Наваждение исчезло так же внезапно, как и появилось. Он стоял на том же помосте, вокруг с бормотанием расхаживал служитель, и пялилась на происходящее толпа — единое многоглазое существо, питающееся зрелищами.
Все было таким же, но в то же время иным. Потускнели краски, снег из белого стал грязно-серым, небо — почти черным, а коричневые бревна ближайшего барака — неприятно бурыми.
— Исторгаю вас из лона его, во имя Владыки-Порядка! Да свершится так! — Последние слова обряда старший служитель выкрикнул в полный голос и опустил руки.
Наступила тишина. Хорст почти ощущал, как сотни взглядов ощупывают его, жадно выискивая перемены. Теперь он, бывший сапожником, учеником шута и оруженосцем, формально перестал считаться человеком, а сделался чем-то вроде чудовища Хаоса.

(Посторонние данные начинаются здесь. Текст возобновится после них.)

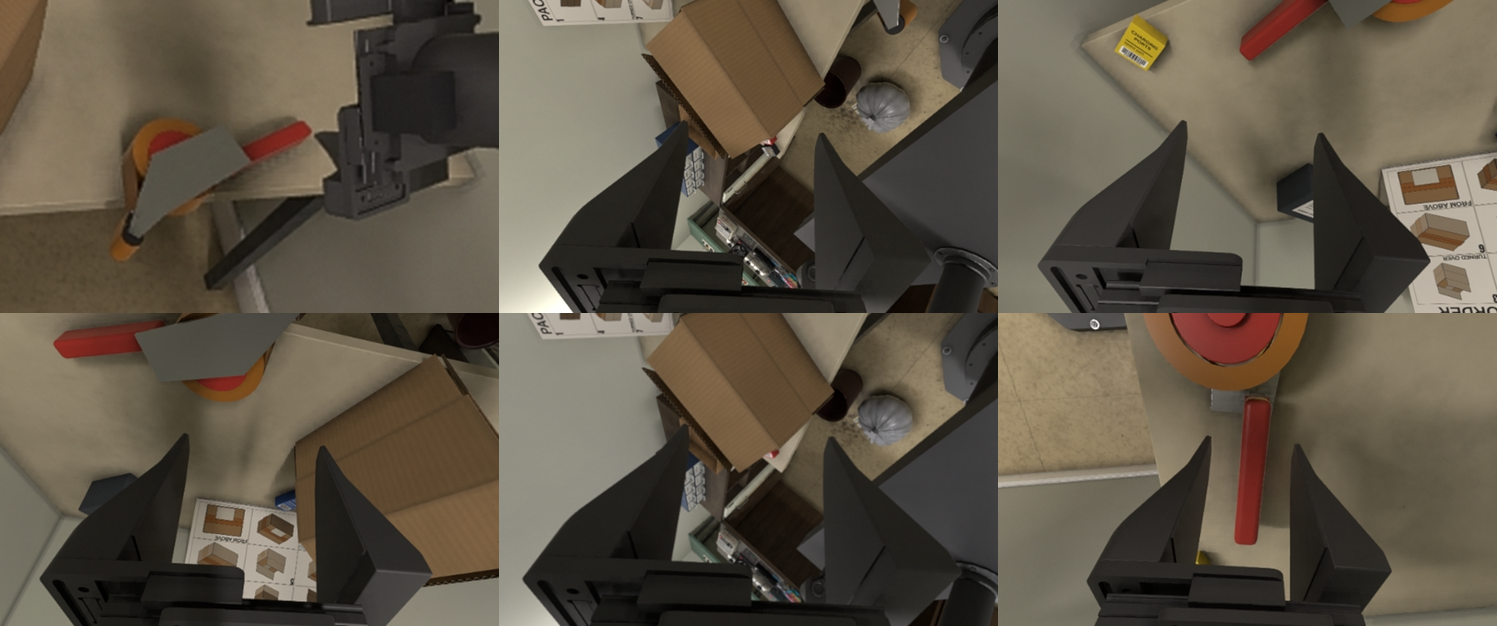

— И это все? — ехидный смешок Авти заставил всех вздрогнуть. — Как-то не впечатляет…
— Проводите Исторгнутых за пределы поселка! — спокойно приказал командор. Хорста довольно ощутимо пихнули в спину. Он споткнулся и едва не упал.
— Эй, аккуратнее! — возмутился Авти. — Мало вам Исторжения? Вы что, хотите, чтобы я нос разбил?

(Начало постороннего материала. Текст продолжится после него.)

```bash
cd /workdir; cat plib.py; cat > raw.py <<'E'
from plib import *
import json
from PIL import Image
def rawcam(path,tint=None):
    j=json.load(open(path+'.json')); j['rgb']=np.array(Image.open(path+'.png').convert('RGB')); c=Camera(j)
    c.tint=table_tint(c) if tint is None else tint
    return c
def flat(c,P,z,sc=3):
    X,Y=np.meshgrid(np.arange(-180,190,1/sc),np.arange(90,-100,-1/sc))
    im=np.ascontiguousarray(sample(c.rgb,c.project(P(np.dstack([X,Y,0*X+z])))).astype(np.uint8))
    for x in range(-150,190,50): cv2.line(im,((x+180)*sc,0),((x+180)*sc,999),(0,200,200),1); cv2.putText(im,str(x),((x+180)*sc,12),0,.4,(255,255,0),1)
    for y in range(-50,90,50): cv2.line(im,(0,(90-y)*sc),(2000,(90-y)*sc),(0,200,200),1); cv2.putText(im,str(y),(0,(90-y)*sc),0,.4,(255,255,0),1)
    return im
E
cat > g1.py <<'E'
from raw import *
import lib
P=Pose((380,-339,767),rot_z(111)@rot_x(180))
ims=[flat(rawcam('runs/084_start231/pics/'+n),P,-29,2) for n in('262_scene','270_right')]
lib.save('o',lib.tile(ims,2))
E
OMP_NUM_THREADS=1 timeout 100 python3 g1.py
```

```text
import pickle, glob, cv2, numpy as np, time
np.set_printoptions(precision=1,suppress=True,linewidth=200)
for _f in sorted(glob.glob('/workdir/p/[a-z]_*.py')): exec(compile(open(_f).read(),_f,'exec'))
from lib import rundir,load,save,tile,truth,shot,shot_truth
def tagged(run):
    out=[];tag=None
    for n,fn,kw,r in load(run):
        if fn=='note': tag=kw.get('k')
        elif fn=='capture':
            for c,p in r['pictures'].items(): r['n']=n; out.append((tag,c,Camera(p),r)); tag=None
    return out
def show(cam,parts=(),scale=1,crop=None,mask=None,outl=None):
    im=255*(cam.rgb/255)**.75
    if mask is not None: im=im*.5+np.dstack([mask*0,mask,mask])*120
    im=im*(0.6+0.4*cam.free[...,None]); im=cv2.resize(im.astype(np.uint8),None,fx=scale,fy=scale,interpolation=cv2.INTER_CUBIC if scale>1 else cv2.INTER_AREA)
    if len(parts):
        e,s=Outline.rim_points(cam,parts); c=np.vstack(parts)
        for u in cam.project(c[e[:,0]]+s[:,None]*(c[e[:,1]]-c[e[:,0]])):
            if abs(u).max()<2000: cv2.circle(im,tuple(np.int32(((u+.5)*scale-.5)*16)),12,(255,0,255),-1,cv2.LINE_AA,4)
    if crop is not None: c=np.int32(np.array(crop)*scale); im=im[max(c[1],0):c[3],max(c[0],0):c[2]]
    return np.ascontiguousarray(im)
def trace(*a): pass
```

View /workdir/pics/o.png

Боязнь расквасить физиономию выглядела столь мелкой по сравнению с тем, что с ними случилось, что Хорст невольно заулыбался. Из груди вырвалось нечто сиплое, напоминающее помесь курлыканья с кашлем.
Оказавшийся рядом послушник, выпучив глаза, шарахнулся в сторону.
Исторгнутых провели мимо бараков к широко распахнутым западным воротам. За ними виднелся заснеженный лес, удаляющаяся куда-то в глубь чащи дорога.
— Уходите, — сказал командор, — и не вздумайте возвращаться! Любой, заметивший вас рядом с поселком, будет вправе зарубить вас на месте.
Ворота с грохотом закрылись.
— Раздери меня Хаос, мы же замерзнем насмерть! — возмутился Авти. — Хоть бы плащи выдали, что ли!
— Если то, что болтают об Исторжении — правда, — Хорст поежился, ощущая, как морозец забирается под кафтан, — то смерть от холода по сравнению с ним все равно, что праздник.
— Я Исторжения не боюсь, — Авти погрозил кулаком в сторону поселка. — Что может Хаос сделать тому, кто и так в его лапах? А вот тебе в ближайшие дни придется несладко…
— Эй, валите отсюда! — донесся крик со сторожевой башни. — Будете топтаться у ворот, расстреляем из луков!
— Пошли, а то и впрямь стрелами истыкают, — Авти сунул руки в карман и зашагал на запад, к лесу. Хорст поспешил за ним.
Ветер усилился, из туч повалил крупный снег. К тому моменту, когда они миновали поворот на кладбище и добрались до опушки, началась настоящая метель. Костер трещал, жадно пожирая мелкие веточки. Сунутая в огонь лесина потихоньку обугливалась, на ее чернеющей плоти кое-где замерцали красные пятнышки..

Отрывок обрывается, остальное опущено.